Lomax was open in the range of Black political leaders he engaged. He had frequent conversations with everyone from the NOI to the Southern Christian Leadership Conference. He seemed to hold the NAACP in particular disdain, repeatedly making it Exhibit A in his arguments on the ineffectiveness of overly cautious Black organizations, but he also collaborated with the group at times. Ironically, Lomax accommodated members of the racist John Birch Society on his television show and especially the personal friendships he had with Birch leaders like John Rousselot, a conservative California congressman and regional director of the Society in the Western states.

Two incidences stand out that cast question on exactly where Lomax stood during the Civil Rights era: The 1967 Detroit riots coverage and the MLK assassination coverage in 1968.  In an article published in the Detroit News (white newspaper) right after the Detroit riot, Lomax denounced the Black leaders in the city, essentially implying that “the activists assisted in attacks on police officers in Detroit”. Carefully relying on innuendo without making explicit accusations of criminal activity, Lomax insisted that the certain black leaders “disappeared during the uprising,” which he maintained “raises doubts and suspicions that will prevent the achievement of any kind of Negro unity for a long time to come.” Lomax made these accusations without any evidence or named sources.

After the MLK assassination, Lomax made an even more unsupported and sensational claim. Lomax wrote a 1968 article in the Boston Globe following Martin Luther King’s assassination which opened with a dramatic claim: “While White America weighs the fine points of the federal riot report, Black America is busy stockpiling weapons. Not merely bullets and rifles. But bazookas, machine guns, and grenades.”

During that time, these were astonishing assertions, based entirely on unnamed sources. In neither case does Lomax offer any explanation of how he knows these things.
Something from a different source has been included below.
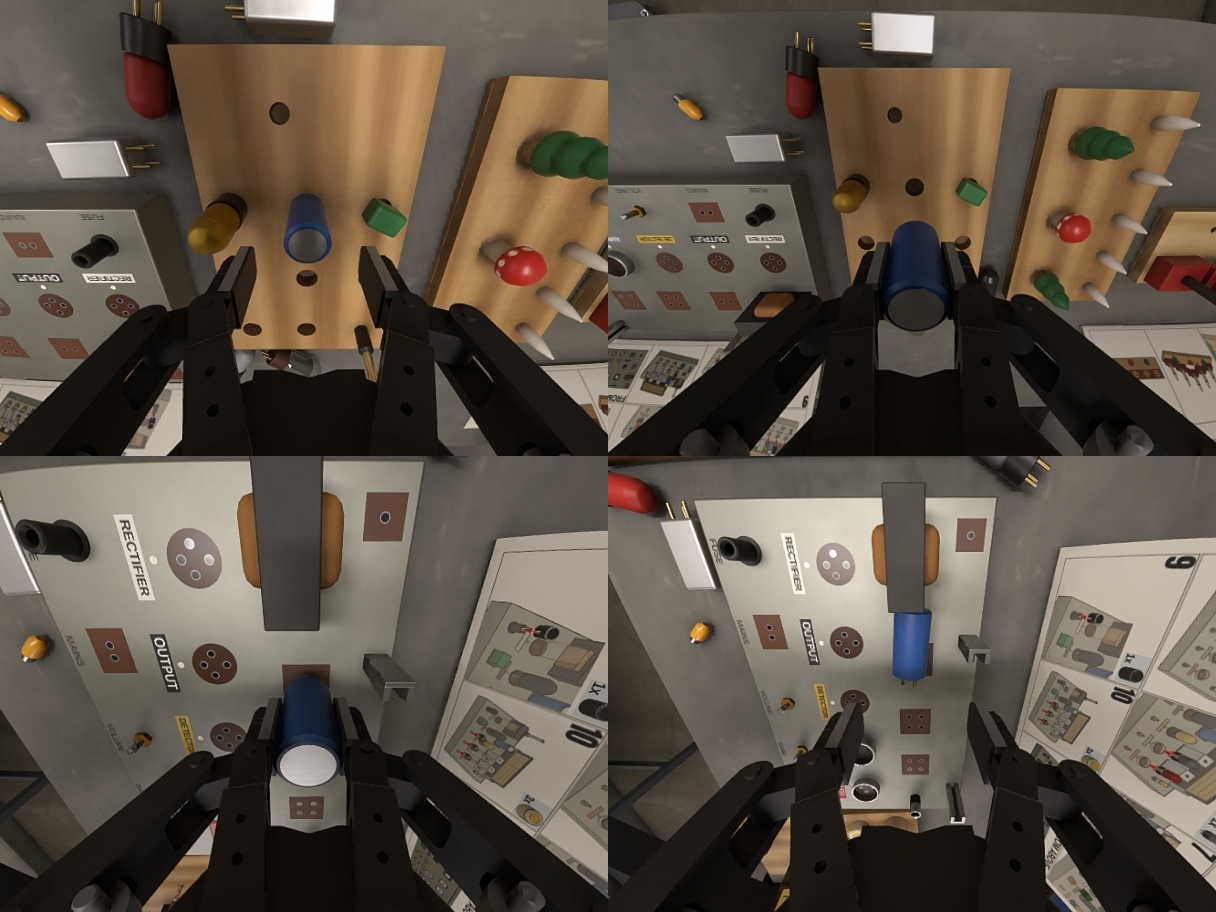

According to Aeillo, Lomax was open to pursuing conspiracy theories, and Lomax did conduct investigations of both Malcolm X and King’s murders.

With such inflammatory words, people wondered if activists were intent on armed warfare? In the Detroit News piece, it was possible that Lomax’s “reporting” may have been planted by law enforcement, a practice of the era that is well documented. Lomax, according to Aiello, was not afraid to talk to the FBI. In fact, on at least one occasion he sought out the Bureau to volunteer information he believed identified associates of George Wallace as responsible for King’s murder.

Lomax died in a terrible car crash in 1970, at the young age of forty-seven. The official reports state that he was killed in an automobile accident due to driver error. But his wife never accepted that explanation, nor did her lawyers. Some have even suggested that Lomax was sabotaged in order to halt his inquiries into Malcolm and King’s deaths, but no inquiry was made after the official report.

In the final analysis, Lomax defied easy explanation. Perhaps the best interpretation that Aiello offers us came from Bill Lane of the Los Angeles Sentinel, writing in 1967. Lomax was “always being called a ‘sellout to the Negro,’ ‘anti-Jewish,’ a ‘snob who refused to live among the people he claims to represent,” Lane remarked. But maybe Lomax really wasn’t as fixated on attacking others as he was on advancing himself. “Truth is, Louis Lomax represents one entity—Louis Lomax”.